The NSRI’s Durban duty crew was called on recently to help uShaka Sea World release a rare juvenile Indian yellow-nosed albatross.
“You don’t see this breed very often as it’s predominantly sighted on the East Coast. So it was very cool to be able to get involved,” says coxswain Paul Bevis, who is a keen birdwatcher.
According to uShaka Sea World's resident veterinarian Dr Francois Lampen, the Indian yellow-nosed albatross has been classified as an endangered species by the The International Union for Conservation of Nature.
“This is due to population declines in the last seventy years, which have been caused by interactions with longline fisheries as well as the outbreak of introduced diseases, such as avian cholera,” he says.
The albatross was initially spotted by a marine pilot on the deck of a cargo ship in the Durban Harbour, who contacted uShaka Sea World about the stricken bird.

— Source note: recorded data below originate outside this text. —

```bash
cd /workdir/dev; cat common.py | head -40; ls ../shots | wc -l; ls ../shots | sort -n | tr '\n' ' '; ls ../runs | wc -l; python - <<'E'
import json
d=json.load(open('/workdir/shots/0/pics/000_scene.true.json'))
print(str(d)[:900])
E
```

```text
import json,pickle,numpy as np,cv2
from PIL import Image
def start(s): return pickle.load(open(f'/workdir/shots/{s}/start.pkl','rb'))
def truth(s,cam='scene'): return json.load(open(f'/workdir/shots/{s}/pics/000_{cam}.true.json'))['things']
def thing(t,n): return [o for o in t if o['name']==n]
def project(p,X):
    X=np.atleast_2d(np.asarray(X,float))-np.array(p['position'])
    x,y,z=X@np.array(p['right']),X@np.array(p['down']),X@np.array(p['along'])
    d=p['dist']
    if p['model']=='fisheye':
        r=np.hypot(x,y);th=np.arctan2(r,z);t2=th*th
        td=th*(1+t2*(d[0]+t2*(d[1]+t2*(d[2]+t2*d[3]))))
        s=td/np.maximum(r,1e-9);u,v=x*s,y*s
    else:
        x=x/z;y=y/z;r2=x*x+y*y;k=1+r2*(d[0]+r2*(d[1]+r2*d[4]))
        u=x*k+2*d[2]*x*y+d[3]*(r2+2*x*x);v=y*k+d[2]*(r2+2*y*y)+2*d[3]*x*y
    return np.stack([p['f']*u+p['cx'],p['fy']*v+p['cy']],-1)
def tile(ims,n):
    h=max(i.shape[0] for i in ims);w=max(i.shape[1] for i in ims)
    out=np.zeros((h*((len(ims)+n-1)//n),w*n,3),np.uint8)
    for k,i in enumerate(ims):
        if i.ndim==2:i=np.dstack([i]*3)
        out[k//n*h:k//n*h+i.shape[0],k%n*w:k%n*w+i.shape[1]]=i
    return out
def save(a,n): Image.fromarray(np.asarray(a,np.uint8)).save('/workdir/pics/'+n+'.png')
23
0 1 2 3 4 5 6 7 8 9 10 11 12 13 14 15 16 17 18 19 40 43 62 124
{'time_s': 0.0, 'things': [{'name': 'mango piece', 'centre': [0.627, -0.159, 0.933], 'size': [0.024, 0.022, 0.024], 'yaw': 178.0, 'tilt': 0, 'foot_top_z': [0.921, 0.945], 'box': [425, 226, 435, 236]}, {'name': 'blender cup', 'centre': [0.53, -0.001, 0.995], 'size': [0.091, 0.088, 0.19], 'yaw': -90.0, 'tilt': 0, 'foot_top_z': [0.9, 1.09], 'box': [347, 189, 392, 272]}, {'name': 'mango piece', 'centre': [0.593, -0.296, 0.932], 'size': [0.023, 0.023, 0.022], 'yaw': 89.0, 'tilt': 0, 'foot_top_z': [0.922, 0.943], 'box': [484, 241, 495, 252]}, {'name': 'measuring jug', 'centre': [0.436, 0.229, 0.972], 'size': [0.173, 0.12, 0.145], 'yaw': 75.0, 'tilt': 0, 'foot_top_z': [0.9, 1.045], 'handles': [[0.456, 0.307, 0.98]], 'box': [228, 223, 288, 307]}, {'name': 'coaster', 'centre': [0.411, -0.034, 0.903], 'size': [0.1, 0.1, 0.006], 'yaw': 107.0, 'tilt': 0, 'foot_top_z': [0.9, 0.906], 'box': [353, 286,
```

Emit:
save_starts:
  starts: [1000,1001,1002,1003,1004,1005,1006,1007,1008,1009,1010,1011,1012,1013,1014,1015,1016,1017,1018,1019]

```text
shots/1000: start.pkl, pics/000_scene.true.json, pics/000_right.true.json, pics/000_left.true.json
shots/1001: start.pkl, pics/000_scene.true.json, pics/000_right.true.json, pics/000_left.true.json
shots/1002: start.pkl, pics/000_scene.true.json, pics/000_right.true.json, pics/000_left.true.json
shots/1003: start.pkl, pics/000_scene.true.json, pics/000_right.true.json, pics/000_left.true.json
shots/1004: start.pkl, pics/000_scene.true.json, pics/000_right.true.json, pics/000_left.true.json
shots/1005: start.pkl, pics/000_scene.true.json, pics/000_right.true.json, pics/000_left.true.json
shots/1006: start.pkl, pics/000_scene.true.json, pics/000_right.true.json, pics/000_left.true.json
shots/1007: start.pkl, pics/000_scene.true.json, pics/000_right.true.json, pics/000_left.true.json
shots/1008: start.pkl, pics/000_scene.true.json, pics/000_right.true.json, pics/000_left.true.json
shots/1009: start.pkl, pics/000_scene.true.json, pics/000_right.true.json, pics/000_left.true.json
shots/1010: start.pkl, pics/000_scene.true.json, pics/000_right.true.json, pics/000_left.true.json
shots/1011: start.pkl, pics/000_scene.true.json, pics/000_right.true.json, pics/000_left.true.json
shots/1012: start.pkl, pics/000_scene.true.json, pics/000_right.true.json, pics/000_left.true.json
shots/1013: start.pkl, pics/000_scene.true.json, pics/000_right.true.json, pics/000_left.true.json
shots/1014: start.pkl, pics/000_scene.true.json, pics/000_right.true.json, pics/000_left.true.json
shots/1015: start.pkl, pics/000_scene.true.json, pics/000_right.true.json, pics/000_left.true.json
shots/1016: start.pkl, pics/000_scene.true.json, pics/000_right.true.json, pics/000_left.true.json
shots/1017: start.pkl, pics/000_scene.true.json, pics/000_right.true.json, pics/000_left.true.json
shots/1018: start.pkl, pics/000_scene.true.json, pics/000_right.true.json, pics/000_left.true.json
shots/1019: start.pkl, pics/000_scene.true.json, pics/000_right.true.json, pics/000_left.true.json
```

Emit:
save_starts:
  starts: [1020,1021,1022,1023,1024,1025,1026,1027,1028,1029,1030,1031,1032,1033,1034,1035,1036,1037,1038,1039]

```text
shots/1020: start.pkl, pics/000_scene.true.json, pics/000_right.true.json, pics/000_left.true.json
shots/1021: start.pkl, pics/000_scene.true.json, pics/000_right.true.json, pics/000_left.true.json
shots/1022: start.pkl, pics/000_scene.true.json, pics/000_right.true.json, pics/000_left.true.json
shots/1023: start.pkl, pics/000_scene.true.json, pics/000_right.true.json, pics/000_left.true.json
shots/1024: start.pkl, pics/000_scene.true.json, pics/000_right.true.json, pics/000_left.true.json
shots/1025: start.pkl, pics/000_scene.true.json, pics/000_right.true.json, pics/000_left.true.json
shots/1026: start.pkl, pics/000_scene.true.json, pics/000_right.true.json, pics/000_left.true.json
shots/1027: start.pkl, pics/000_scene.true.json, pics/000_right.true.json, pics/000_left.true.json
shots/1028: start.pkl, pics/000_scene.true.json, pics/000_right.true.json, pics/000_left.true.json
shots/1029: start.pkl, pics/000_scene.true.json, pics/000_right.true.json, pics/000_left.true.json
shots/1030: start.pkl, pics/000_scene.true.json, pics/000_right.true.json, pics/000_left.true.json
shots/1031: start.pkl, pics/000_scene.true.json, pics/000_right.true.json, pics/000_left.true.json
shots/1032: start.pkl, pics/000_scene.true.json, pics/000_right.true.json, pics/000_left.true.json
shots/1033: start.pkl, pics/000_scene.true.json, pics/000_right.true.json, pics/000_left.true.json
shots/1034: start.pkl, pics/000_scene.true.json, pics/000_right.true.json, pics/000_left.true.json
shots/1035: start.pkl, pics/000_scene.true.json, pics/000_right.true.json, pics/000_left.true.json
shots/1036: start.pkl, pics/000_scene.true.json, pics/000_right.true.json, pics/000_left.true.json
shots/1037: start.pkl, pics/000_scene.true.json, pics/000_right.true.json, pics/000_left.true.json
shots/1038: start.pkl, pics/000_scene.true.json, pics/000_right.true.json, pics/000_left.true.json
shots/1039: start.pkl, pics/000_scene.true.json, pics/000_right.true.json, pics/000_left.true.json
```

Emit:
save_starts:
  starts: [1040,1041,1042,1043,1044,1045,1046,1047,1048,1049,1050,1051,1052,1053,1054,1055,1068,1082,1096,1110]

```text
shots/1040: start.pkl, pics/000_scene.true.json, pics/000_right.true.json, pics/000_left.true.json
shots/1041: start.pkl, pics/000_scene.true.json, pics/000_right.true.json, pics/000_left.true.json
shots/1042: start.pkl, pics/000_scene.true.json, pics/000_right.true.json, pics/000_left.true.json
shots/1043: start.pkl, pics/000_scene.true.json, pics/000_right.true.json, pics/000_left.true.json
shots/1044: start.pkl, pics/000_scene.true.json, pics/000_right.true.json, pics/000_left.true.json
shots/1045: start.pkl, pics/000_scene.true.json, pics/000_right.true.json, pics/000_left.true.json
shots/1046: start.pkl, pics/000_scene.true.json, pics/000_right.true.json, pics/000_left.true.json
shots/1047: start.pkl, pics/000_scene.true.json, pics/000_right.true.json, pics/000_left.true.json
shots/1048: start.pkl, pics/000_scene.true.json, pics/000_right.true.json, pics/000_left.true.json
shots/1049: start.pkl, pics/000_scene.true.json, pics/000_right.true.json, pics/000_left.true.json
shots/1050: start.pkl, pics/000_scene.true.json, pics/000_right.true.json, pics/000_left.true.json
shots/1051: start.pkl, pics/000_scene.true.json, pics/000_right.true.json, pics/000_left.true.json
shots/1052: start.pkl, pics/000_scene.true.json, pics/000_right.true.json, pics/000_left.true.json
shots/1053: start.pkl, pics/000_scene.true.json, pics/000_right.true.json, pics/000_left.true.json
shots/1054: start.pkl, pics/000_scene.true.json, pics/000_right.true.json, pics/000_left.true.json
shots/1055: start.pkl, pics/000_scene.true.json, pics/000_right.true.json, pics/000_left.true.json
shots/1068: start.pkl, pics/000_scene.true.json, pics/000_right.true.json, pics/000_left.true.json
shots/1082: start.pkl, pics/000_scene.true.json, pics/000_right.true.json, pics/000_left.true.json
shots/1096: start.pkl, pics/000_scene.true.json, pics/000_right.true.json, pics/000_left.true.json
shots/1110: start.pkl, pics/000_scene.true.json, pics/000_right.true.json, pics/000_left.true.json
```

“I was able to drive to the ship and found the bird sitting next to it,” Francois recalls. “It was reasonably strong but did not fly away.”
Time is of the essence in these situations, Francois explains, as being on the ground for too long causes a condition known as bumblefoot in birds. “This causes pressure sores on their feet and chest that are very challenging to treat, so it’s best to release the bird as quickly as possible if it is healthy and strong enough,” he says. “Another important concern is their plumage – if this gets damaged, the bird loses its waterproofing. This is nearly impossible to correct. So, it is imperative that we avoid any damage to their feathers.”
As soon as the albatross was given a clean bill of health, the NSRI and a team from uShaka Sea World headed out to sea with the albatross secured in a box onboard the rescue craft Spirit of Surfski VI. After being released, the bird gave itself a lengthy bath before flying off.
“The NSRI has assisted us with a couple of releases in the past, and has always been tremendously helpful,” Francois says. “It is really important to release these marine birds as far from shore as possible, so it’s a great relief to have an organisation like the NSRI assisting us.”
While the expertise of the uShaka Sea World and NSRI teams played a pivotal role in the success of the operation, Paul says that the pilot who spotted the albatross in the harbour should also be given credit. “The marine pilot was very proactive in contacting uShaka Sea World. Many people may not have taken the time to do that,” he says.
If you spot a distressed bird on the ground, Francois warns that you shouldn’t try to rescue it until you have contacted a local conservation officer. “Please remember, these birds, despite being injured or sick, are not used to humans and will defend themselves against any perceived threats. They can be dangerous, and in addition to this, if they are not handled correctly it is possible that you will make their injuries worse.”